Un dispositif bien ficelé

Dans un environnement mondial troublé, avec des risques d’attentats permanents et la montée de la violence dans les stades, le volet sécurité constitue l’un des aspects les plus importants dans un dossier pour l’organisation de la Coupe du monde.
Les différentes commissions d’inspection de la Fifa, en visite au Maroc, ont expérimenté ce problème sur le terrain. Une simulation grandeur nature du cas école du Camerounais Marc Vivian Foé (décédé en septembre en plein match dans le mythique Stade de France) a été faite en octobre, dans le nouveau stade de Fès, sous l’oeil vigilant des inspecteurs qui ont, chrono à l’appui, mesuré le temps que durerait le transport d’un joueur blessé entre le nouveau stade de Fès et le CHU. L’évacuation a duré moins de deux minutes.

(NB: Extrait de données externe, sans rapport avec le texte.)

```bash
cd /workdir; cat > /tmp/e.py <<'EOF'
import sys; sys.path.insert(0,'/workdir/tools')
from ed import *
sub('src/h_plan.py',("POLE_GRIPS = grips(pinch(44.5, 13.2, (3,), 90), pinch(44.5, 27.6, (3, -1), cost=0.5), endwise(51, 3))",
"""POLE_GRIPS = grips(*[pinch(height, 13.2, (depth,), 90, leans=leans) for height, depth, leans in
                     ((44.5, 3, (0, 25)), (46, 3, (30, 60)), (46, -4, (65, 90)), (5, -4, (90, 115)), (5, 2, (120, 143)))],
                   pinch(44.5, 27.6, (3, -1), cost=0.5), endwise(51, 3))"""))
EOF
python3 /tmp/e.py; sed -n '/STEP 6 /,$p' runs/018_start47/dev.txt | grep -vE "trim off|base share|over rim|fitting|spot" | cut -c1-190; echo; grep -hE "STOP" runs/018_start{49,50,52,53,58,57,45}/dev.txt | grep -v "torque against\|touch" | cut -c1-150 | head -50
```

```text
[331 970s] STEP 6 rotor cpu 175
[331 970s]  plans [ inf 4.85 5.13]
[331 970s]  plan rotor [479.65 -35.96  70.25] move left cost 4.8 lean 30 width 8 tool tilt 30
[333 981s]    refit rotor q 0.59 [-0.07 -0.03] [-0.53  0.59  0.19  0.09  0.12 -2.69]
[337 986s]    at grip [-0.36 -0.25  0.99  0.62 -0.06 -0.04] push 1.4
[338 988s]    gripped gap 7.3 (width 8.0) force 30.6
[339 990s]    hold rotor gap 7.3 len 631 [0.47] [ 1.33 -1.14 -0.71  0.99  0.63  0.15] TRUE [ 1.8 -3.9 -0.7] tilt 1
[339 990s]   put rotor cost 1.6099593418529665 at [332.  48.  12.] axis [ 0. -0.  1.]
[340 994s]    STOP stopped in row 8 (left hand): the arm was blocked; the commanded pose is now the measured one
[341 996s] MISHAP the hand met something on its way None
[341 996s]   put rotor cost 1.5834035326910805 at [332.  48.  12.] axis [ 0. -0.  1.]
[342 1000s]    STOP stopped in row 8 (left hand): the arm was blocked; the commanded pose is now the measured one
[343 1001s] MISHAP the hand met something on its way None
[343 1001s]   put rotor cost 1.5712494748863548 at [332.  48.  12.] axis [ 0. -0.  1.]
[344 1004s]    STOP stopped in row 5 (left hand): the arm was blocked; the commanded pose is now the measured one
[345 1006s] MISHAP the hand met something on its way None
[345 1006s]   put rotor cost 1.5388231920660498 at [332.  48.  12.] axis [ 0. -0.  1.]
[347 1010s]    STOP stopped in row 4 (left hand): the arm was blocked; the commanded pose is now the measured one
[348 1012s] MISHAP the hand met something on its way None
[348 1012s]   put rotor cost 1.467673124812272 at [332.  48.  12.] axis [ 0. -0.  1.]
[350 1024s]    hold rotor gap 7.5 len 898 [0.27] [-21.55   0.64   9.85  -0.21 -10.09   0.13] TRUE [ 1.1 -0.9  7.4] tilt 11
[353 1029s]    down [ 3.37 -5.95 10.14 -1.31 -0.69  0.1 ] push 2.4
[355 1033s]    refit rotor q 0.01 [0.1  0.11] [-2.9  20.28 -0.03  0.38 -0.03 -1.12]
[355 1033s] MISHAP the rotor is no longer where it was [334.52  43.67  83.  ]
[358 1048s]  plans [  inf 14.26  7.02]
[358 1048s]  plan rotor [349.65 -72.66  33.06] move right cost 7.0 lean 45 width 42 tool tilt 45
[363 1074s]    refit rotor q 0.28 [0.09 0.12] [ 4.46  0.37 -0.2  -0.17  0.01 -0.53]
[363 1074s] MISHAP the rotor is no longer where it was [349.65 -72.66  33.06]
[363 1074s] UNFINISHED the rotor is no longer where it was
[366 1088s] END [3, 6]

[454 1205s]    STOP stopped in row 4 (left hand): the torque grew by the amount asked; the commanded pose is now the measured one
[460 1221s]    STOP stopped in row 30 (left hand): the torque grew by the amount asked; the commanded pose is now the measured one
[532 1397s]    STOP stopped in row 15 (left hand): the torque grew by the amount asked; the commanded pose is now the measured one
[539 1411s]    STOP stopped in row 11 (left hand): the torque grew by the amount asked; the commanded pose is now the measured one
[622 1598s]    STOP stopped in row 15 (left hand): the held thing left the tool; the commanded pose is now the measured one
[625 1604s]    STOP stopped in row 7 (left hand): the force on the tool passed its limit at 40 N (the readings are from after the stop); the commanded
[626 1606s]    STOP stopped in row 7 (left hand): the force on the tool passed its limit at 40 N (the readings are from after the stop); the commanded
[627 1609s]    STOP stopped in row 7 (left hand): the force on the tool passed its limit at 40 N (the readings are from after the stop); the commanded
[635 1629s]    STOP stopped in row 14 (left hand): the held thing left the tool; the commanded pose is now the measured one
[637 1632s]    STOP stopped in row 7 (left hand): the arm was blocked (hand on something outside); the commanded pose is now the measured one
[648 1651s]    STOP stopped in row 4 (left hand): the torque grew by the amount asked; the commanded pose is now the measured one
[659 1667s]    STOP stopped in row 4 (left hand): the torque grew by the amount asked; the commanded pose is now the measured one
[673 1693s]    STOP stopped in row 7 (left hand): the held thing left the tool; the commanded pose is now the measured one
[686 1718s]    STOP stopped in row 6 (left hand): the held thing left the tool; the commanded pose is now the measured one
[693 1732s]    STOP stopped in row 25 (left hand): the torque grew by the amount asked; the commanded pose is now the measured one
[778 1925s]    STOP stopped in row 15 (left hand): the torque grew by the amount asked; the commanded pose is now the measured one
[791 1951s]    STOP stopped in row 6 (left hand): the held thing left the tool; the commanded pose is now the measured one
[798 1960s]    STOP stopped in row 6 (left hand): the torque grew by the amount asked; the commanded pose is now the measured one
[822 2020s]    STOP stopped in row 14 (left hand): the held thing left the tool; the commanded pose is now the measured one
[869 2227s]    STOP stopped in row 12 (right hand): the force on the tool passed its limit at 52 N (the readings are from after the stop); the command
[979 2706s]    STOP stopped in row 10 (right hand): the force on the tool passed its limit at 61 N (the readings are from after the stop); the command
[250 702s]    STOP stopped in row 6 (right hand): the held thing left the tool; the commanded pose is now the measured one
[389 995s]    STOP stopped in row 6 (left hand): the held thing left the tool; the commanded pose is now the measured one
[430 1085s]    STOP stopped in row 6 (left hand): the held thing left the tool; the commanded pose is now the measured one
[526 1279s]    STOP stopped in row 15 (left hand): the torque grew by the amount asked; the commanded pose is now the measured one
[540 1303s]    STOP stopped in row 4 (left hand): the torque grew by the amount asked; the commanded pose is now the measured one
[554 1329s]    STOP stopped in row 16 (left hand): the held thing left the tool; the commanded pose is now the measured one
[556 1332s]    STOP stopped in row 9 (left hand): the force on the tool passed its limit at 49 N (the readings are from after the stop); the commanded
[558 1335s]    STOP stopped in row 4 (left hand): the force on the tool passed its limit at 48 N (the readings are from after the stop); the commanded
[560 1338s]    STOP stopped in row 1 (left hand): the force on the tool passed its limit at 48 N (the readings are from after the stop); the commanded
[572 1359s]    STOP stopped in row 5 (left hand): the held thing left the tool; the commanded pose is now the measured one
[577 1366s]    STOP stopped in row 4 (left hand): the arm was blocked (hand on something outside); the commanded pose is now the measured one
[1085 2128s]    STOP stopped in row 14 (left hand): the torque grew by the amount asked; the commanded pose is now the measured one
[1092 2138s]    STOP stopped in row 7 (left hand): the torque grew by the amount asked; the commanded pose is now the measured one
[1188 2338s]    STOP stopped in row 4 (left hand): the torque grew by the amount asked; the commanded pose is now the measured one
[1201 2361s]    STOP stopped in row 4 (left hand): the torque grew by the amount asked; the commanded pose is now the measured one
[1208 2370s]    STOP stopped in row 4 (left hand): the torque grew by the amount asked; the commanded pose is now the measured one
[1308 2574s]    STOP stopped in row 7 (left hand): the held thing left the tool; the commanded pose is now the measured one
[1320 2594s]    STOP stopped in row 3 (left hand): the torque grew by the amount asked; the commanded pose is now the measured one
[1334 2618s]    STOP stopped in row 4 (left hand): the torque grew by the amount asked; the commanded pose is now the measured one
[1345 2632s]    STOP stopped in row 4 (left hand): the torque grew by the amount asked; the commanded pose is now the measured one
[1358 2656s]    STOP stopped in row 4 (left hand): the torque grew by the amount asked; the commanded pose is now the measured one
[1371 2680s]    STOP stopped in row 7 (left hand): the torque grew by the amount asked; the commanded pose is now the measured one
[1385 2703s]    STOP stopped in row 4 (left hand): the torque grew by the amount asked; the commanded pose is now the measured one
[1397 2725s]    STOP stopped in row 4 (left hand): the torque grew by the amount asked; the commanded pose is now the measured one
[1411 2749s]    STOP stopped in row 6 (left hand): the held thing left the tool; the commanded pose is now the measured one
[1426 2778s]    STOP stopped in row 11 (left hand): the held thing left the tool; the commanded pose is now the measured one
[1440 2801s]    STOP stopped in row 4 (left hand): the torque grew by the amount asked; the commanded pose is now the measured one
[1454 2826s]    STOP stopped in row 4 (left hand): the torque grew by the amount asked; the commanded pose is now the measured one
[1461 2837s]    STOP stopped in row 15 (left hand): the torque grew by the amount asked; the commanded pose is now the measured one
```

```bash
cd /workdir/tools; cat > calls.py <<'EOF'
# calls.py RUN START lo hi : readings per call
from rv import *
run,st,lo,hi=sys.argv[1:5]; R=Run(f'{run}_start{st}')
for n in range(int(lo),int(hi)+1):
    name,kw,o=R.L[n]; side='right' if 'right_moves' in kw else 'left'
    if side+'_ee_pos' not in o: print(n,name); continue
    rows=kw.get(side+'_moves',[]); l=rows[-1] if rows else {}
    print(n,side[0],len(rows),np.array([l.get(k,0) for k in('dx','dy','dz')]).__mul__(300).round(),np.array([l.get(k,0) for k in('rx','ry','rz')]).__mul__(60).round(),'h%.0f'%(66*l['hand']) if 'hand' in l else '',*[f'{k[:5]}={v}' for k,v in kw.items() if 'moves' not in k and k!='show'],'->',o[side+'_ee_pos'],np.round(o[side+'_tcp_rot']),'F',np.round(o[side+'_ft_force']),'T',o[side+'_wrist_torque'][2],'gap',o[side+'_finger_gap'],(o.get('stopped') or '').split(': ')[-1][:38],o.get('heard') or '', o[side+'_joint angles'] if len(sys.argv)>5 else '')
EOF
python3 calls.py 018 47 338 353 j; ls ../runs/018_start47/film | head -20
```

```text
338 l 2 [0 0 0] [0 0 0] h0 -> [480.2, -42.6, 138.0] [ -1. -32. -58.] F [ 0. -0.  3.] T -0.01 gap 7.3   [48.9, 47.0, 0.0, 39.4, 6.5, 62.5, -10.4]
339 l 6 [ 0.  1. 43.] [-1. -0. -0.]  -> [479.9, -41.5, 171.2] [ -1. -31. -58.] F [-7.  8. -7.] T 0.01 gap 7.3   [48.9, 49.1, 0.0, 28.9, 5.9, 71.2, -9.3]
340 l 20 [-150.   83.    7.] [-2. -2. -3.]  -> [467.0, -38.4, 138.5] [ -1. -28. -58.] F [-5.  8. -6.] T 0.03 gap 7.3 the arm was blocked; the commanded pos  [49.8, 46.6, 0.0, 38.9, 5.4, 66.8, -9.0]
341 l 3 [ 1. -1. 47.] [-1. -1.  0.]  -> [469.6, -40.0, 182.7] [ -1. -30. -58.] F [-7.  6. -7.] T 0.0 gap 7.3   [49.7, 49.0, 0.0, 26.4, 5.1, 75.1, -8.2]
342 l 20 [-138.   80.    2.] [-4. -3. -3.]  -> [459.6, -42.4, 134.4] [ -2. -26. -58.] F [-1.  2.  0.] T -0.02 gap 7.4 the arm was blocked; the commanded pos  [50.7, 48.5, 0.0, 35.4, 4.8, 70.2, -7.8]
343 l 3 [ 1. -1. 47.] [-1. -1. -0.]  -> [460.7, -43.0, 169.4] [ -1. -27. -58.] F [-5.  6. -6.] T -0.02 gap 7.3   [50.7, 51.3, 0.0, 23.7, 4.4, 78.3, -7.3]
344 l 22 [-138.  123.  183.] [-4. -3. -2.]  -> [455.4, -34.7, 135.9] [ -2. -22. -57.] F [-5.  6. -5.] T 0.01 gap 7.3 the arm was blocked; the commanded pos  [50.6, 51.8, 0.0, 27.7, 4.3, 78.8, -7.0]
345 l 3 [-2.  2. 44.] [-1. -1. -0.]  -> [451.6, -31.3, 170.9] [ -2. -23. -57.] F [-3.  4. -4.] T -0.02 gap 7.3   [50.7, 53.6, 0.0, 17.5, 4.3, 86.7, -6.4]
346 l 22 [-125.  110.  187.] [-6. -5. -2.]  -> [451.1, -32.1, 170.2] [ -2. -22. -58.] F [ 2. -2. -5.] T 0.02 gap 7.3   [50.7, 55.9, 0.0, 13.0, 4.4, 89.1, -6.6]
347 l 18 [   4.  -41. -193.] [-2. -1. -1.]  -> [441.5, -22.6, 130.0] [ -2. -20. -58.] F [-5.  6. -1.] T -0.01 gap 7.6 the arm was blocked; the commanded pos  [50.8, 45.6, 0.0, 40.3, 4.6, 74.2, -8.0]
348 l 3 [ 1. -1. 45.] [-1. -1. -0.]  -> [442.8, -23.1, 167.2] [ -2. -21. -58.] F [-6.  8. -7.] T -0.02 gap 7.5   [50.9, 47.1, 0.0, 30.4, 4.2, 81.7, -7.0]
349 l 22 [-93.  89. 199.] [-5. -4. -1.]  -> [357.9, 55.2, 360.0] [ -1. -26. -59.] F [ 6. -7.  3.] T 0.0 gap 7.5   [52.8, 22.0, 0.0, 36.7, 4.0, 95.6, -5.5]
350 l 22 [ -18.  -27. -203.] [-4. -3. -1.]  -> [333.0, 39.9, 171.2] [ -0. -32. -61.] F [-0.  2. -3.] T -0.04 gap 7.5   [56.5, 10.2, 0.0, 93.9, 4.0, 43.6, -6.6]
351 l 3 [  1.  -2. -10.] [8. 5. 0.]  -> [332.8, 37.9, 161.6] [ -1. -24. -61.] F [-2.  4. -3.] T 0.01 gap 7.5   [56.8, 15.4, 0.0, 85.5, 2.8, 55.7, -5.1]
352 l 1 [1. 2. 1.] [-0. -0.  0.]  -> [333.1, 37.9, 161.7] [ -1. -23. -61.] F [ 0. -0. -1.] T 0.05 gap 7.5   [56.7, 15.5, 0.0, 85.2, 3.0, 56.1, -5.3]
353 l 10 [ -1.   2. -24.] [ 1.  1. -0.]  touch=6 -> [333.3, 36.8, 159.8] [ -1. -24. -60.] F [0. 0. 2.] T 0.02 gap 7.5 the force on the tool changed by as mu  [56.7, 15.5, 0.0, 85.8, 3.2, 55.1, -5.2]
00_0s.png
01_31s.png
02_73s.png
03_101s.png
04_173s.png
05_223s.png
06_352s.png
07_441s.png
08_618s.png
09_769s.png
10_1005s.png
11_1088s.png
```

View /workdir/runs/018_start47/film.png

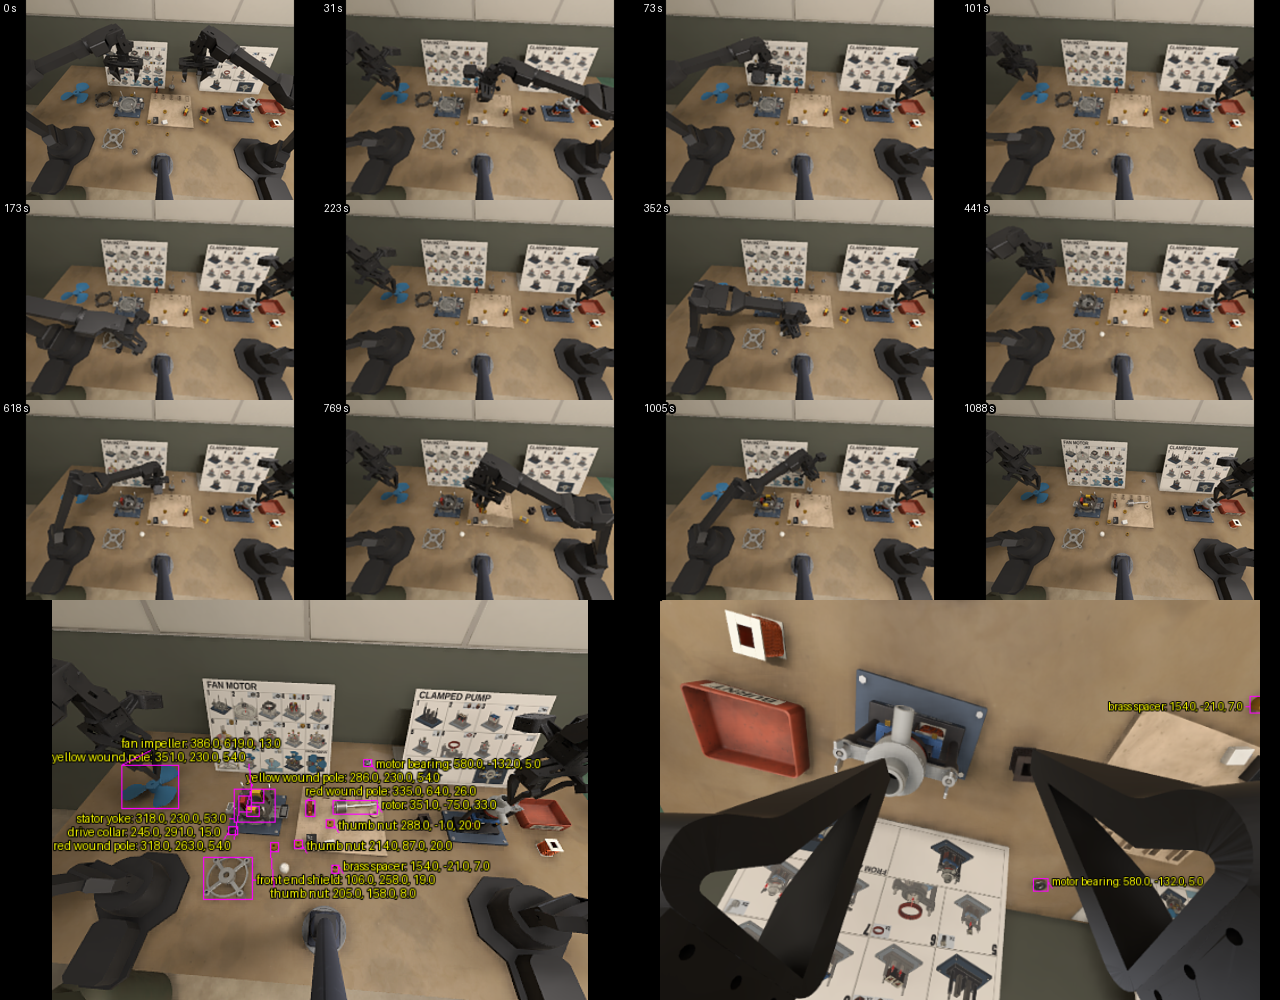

Pour garantir la sécurité à l’extérieur du stade, le Maroc a musclé son dossier, en engageant de grands experts, des noms associés, depuis ces vingt dernières années, à toutes les grandes manifestations sportives. Entre autres, un certain Bob Stiles.
Cet Américain est un maniaque de la sécurité, d’où d’ailleurs son surnom de «cerbère de la sécurité», donné par les médias américains. Cet expert, souvent consulté par la Fifa, a assuré la sécurité lors de la Coupe du monde de 1994 et aussi lors des Jeux olympiques d’Atlanta, avant de rempiler pour la Coupe du monde féminine.
L’Américain ne chôme pas : il a en en charge la sécurité du stade olympique lors des Jeux d’hivers prévus à Torino (Italie), en 2006. Il n’y a pas jusqu’à la Chine qui ne convoite aujourd’hui ses services. L’empire du Milieu l’a approché dernièrement pour les Jeux olympiques de Pékin, en 2008.
Mais Bob Stiles n’est pas le seul expert américain engagé par le Maroc. Son compatriote, le docteur Jim Halice, le monsieur sécurité des finales de Super Bowl, est aujourd’hui l’un des meilleurs connaisseurs de la sécurité médicale des grandes manifestations.
Le Français Jacques Lambert est aussi de la partie. Avec la casquette de conseiller stratégique de la candidature marocaine, ce préfet, proche de Michel Paltini, mettra à contribution son expertise en tant que numéro deux du comité d’organisation de la Coupe du monde de 1998. Le Français et le Belge Allan Courtois se sont acquittés ensembles, avec succès, de la présidence du comité d’organisation de l’Euro 2000, événement où planait la violence hooligane. Les deux experts sont associés à la candidature marocaine, en tant que consultants.